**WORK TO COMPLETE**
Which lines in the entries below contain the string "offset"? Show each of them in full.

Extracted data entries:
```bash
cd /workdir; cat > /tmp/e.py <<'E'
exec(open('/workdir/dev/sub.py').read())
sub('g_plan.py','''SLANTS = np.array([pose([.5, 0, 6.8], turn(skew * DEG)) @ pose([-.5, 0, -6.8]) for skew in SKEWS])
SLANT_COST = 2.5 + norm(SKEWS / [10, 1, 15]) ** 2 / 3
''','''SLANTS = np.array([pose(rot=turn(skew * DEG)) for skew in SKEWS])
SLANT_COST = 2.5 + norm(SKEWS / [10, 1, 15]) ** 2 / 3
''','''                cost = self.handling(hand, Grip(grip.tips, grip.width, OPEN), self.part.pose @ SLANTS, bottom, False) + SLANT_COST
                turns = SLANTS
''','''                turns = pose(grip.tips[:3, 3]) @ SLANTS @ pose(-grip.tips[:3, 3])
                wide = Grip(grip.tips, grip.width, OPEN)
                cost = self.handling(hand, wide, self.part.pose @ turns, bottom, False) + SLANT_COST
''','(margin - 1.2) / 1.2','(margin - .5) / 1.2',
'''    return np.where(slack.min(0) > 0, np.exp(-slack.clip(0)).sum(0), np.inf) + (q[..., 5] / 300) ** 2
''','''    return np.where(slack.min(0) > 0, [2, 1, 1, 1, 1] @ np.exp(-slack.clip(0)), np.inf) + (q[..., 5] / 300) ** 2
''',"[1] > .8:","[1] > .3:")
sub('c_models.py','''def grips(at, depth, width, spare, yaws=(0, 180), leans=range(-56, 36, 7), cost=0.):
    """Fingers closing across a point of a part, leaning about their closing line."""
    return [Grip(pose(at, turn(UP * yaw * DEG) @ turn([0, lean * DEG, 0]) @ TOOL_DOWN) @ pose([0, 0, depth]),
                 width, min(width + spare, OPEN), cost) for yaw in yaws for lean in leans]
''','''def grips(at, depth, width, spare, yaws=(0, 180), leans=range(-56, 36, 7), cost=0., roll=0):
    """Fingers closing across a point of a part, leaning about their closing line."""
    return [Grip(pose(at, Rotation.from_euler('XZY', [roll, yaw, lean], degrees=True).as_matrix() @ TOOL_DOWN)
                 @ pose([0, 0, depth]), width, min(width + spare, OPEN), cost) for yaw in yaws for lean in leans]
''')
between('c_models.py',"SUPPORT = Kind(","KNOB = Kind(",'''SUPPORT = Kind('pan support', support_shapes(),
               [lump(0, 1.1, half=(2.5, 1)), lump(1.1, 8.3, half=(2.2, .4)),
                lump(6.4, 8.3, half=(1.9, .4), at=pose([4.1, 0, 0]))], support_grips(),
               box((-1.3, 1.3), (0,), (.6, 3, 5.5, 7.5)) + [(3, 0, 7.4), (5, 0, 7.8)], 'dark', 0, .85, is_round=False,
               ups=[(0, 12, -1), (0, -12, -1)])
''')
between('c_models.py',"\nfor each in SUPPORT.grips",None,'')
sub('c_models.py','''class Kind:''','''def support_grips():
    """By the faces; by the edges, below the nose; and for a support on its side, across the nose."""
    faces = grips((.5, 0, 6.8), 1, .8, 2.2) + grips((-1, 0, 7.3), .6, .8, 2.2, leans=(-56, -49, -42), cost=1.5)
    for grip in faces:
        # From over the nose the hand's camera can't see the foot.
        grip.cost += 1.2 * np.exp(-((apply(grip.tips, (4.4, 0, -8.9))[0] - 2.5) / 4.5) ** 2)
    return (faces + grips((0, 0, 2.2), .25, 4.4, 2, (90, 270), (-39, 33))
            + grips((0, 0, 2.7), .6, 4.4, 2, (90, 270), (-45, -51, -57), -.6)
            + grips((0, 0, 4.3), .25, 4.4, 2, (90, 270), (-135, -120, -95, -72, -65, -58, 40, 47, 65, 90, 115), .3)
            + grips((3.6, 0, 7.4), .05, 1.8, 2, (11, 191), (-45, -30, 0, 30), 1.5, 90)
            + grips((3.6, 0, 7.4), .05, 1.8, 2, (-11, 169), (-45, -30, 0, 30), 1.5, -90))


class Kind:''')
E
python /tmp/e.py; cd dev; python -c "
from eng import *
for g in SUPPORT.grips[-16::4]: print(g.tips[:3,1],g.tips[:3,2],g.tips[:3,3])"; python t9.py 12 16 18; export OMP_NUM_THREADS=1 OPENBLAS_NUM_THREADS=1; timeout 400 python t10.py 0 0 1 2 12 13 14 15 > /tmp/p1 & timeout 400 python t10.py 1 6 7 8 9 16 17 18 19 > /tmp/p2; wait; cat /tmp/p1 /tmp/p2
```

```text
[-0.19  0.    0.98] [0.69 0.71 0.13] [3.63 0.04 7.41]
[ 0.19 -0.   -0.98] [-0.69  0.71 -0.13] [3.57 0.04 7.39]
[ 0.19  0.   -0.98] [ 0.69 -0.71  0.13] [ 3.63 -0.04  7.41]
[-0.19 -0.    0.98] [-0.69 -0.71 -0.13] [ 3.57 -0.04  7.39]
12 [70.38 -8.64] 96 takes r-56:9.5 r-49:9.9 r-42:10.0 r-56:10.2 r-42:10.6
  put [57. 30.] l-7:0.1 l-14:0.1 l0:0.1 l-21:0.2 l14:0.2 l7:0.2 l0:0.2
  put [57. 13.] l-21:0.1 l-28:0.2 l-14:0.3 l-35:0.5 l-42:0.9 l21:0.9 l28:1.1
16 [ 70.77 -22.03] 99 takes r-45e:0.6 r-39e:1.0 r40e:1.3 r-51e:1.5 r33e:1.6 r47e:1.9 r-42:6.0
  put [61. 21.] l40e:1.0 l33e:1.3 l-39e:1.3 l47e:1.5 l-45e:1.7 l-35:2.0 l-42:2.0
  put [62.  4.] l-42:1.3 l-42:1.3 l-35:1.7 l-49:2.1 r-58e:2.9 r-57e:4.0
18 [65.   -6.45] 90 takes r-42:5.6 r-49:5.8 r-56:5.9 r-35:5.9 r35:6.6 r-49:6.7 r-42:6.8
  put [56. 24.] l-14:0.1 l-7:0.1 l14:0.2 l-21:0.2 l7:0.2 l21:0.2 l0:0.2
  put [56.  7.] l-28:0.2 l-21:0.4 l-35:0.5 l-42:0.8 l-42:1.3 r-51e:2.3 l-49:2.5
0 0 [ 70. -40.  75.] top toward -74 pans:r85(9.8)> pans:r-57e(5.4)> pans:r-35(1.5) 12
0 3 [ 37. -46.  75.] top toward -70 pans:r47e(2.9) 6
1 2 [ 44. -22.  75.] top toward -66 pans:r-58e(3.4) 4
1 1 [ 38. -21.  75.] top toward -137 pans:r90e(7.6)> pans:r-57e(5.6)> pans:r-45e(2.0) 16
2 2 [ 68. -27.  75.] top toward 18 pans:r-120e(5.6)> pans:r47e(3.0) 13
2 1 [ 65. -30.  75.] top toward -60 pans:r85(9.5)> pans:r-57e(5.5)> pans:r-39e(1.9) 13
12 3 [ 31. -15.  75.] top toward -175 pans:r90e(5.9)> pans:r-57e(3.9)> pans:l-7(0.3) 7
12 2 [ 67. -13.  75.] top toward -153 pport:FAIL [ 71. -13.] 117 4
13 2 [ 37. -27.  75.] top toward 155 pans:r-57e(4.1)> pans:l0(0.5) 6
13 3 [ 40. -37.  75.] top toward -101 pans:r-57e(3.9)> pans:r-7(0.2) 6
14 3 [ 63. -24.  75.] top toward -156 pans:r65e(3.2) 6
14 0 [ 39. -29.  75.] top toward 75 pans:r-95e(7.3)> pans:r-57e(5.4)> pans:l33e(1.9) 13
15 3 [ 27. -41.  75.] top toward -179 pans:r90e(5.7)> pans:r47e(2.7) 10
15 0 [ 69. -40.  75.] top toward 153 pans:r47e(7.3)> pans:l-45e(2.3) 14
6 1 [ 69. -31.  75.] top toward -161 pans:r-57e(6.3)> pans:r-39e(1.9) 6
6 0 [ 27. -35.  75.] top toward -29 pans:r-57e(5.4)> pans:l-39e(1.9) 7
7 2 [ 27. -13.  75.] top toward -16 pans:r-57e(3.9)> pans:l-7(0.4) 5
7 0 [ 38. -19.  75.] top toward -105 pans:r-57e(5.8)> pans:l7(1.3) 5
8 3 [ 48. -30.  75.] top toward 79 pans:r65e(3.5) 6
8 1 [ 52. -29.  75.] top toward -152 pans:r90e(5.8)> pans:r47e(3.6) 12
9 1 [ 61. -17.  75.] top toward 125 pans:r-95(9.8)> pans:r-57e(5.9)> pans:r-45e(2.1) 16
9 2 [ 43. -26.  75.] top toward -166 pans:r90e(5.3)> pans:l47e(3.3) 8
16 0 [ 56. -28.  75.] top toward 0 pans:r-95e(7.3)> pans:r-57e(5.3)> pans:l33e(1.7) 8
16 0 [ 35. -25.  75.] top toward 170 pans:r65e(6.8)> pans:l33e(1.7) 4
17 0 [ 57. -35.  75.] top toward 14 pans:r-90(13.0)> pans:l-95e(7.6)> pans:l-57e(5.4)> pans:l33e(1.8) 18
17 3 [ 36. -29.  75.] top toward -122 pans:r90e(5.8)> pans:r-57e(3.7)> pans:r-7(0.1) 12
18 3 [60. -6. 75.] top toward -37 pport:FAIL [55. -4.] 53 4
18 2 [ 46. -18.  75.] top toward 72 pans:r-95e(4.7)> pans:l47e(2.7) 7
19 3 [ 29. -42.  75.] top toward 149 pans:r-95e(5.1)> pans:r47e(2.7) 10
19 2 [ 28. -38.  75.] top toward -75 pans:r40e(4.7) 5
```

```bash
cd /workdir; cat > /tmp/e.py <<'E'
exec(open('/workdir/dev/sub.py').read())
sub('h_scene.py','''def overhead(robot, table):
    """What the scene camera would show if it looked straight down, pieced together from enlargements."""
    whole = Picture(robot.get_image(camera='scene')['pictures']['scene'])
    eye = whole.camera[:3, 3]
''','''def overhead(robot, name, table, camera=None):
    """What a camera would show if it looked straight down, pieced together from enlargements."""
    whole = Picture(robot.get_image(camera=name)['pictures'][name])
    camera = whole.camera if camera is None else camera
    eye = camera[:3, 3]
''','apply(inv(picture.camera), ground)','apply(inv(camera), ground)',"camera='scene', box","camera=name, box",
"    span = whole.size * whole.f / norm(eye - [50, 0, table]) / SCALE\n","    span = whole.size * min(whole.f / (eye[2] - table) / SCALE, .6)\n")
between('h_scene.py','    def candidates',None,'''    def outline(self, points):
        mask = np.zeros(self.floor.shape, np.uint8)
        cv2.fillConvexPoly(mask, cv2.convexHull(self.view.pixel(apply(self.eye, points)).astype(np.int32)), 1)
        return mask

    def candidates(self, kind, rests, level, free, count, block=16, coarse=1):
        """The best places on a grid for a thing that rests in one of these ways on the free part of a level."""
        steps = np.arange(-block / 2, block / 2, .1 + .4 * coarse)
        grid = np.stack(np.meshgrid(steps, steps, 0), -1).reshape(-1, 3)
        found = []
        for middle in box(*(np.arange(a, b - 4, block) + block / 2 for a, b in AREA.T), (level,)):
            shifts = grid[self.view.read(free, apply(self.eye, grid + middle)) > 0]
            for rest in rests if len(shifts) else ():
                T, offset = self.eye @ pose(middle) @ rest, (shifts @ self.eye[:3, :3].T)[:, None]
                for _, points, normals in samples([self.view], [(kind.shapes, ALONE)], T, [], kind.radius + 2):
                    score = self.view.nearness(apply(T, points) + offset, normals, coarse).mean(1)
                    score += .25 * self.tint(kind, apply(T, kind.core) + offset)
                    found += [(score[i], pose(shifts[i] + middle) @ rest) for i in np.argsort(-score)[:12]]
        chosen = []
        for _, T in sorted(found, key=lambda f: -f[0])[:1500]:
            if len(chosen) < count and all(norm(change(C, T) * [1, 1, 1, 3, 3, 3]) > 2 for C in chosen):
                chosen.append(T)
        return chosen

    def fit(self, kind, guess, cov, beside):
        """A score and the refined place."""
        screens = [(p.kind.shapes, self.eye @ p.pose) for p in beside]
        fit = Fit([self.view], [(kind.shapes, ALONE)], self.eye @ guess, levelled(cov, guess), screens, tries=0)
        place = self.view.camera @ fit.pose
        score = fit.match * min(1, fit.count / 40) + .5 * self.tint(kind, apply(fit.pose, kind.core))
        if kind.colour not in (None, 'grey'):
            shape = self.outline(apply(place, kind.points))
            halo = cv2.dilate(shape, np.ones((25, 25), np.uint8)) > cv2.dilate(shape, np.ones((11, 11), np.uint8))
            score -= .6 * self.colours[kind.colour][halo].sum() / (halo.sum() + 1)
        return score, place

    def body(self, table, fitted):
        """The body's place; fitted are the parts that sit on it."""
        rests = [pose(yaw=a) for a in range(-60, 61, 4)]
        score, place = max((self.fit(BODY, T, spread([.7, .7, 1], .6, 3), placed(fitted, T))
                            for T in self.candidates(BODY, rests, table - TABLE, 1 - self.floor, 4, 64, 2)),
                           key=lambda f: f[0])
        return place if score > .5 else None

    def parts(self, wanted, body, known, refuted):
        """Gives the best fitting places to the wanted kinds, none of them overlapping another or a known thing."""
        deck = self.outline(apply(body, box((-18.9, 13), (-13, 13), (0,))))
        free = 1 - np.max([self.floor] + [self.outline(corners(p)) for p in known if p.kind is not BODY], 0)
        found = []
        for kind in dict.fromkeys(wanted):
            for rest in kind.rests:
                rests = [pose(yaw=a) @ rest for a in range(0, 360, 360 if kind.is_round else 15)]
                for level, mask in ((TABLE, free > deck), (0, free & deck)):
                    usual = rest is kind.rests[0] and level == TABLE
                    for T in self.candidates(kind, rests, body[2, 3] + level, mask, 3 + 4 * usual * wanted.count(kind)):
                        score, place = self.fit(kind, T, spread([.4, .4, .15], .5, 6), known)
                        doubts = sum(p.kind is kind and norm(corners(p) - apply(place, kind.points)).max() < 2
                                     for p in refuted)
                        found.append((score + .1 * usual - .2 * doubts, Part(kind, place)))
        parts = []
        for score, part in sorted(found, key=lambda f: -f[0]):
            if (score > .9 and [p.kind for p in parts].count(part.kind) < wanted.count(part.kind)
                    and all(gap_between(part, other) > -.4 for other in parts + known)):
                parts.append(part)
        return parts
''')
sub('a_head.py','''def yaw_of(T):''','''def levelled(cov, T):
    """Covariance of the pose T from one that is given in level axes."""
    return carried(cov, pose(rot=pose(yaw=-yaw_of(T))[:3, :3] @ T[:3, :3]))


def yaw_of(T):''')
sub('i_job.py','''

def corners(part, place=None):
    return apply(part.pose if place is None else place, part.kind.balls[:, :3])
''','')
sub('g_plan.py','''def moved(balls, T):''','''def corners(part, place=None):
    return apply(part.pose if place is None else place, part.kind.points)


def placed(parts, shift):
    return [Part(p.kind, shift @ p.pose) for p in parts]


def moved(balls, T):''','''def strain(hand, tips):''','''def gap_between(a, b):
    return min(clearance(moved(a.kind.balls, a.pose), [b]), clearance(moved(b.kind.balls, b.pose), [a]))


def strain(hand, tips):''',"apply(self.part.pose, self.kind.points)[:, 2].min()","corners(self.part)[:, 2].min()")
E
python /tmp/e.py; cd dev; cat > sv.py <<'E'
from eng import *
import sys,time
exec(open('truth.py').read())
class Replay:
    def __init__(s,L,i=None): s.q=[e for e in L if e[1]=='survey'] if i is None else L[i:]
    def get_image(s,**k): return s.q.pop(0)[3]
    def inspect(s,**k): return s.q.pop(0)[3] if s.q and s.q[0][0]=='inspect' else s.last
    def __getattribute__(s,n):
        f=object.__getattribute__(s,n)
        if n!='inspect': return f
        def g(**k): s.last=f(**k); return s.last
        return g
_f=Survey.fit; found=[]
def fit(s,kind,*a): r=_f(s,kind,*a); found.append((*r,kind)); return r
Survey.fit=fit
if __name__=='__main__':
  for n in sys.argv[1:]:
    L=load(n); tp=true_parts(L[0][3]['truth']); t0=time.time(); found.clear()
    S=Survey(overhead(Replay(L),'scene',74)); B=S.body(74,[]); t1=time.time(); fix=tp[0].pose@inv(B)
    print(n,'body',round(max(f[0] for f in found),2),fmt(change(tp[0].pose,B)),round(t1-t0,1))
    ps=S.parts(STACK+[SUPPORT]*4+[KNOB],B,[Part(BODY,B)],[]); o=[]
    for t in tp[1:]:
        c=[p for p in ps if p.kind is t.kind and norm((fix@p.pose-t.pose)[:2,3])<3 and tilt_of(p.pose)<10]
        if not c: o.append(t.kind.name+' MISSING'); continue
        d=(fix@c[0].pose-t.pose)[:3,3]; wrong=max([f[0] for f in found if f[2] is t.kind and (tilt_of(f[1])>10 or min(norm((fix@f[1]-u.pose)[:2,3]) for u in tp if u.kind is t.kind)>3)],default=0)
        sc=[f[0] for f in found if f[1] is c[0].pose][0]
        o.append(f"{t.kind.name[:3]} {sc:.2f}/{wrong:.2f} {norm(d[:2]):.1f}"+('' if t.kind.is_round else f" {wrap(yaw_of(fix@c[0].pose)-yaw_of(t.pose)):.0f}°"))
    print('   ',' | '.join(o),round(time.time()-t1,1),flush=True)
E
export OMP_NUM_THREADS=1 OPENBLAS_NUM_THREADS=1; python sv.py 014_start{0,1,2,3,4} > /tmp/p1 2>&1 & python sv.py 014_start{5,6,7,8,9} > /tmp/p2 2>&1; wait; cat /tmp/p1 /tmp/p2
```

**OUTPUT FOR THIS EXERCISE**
                T, offset = self.eye @ pose(middle) @ rest, (shifts @ self.eye[:3, :3].T)[:, None]
                    score = self.view.nearness(apply(T, points) + offset, normals, coarse).mean(1)
                    score += .25 * self.tint(kind, apply(T, kind.core) + offset)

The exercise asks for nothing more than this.